The amendment also includes additional language on the importance of inclusive policies.
‘Public policies, reflecting an open and welcoming environment and ensuring equal opportunity, foster economic growth and prosperity which benefit the inhabitants of this Commonwealth,’ it reads.
‘Conversely, the absence of nondiscrimination protections hinder efforts to recruit and retain the diversity of talented individuals and successful enterprises required for a thriving economy and strong public sector on which the inhabitants of this Commonwealth depend.’
Most believe this discrimination is already prohibited
A recent survey revealed a majority (73%) of Pennsylvania residents believed that sexual orientation and gender identity discrimination was already illegal in the state.

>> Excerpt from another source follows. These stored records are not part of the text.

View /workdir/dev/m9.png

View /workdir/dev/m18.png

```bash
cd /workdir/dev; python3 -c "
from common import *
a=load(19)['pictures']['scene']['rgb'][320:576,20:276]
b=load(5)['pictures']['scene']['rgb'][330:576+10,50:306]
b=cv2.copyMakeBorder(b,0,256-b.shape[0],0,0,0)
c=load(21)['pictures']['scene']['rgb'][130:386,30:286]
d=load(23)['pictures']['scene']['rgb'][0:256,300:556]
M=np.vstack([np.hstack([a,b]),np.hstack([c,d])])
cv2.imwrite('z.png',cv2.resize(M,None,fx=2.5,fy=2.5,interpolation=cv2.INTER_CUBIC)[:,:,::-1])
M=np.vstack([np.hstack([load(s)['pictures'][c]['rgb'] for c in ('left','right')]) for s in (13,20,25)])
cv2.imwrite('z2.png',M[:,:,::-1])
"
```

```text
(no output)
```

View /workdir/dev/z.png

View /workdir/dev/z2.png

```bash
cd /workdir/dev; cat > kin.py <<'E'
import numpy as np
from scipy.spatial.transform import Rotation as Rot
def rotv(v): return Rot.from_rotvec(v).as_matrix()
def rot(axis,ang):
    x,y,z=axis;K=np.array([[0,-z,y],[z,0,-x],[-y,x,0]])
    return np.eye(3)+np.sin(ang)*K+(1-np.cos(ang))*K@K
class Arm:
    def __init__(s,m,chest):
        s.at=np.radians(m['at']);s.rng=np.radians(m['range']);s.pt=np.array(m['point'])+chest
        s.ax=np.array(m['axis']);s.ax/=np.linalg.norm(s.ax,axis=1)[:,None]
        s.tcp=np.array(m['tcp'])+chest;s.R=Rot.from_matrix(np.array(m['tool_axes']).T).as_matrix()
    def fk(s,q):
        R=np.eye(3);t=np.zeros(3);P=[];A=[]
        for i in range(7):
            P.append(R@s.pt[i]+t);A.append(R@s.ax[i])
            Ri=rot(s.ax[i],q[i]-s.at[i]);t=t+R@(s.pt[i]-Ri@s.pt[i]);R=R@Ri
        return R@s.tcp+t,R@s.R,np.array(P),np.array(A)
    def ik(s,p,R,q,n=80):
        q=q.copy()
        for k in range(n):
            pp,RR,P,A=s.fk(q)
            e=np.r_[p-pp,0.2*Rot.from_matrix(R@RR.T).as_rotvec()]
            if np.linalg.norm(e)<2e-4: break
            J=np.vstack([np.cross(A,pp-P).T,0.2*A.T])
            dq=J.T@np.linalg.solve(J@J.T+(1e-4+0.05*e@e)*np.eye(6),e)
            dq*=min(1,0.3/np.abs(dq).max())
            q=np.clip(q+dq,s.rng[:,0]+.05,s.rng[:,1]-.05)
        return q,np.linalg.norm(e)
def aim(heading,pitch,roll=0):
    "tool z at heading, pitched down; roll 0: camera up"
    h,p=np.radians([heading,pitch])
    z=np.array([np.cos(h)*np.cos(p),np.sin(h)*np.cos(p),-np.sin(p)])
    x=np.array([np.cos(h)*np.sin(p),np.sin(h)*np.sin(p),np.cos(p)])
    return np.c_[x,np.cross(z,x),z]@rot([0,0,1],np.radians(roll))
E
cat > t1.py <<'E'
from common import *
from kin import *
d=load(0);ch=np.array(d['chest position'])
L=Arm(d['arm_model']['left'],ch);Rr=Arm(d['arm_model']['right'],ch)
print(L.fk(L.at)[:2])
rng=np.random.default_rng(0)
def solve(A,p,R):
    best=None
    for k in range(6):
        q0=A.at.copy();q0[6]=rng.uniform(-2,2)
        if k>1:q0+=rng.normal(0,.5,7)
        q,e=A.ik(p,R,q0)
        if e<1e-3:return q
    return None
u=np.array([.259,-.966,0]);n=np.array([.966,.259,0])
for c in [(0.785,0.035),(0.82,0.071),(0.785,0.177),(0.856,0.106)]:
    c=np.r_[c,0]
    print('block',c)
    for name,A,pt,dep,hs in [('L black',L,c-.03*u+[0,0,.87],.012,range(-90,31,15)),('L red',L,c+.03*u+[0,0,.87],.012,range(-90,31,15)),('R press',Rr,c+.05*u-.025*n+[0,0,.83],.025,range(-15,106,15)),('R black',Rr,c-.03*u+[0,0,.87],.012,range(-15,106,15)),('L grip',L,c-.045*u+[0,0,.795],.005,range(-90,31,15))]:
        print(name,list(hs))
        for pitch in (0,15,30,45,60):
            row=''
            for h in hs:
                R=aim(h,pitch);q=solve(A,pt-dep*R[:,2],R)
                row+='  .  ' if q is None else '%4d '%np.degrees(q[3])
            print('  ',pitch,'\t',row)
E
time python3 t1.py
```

The same survey found an even larger majority (78%) supporting this amendment.
‘It’s unacceptable that today, there are Pennsylvanians who must be afraid that they’ll lose their job or home simply because of who they are,’ Sims said. ‘As some of my colleagues have been advocating for this legislation for the past 20 years, it’s time we get serious about it. It’s literally lifesaving.’
He continued, detailing his support for the legislation: ‘It’s time the legislature caught up to the rest of the commonwealth and it’s time to move this legislation forward.
‘This type of discrimination does not represent Pennsylvania and most of my colleagues, on both sides of the aisle, agree. It’s time to protect Pennsylvanians from discrimination based on sexual orientation, gender identity or expression.’
Equality Act would solve all of this
The Equality Act, recently re-introduced to Congress for the third time by Democrats, would make this type of legislation unnecessary.
Under the Equality Act, discrimination on the basis of sexual orientation and gender identity would become illegal nationwide. It would also supersede state laws.
The House Judiciary Committee approved the Equality Act the start of the month, but many are still concerned about its ability to pass the Republican-controlled Senate.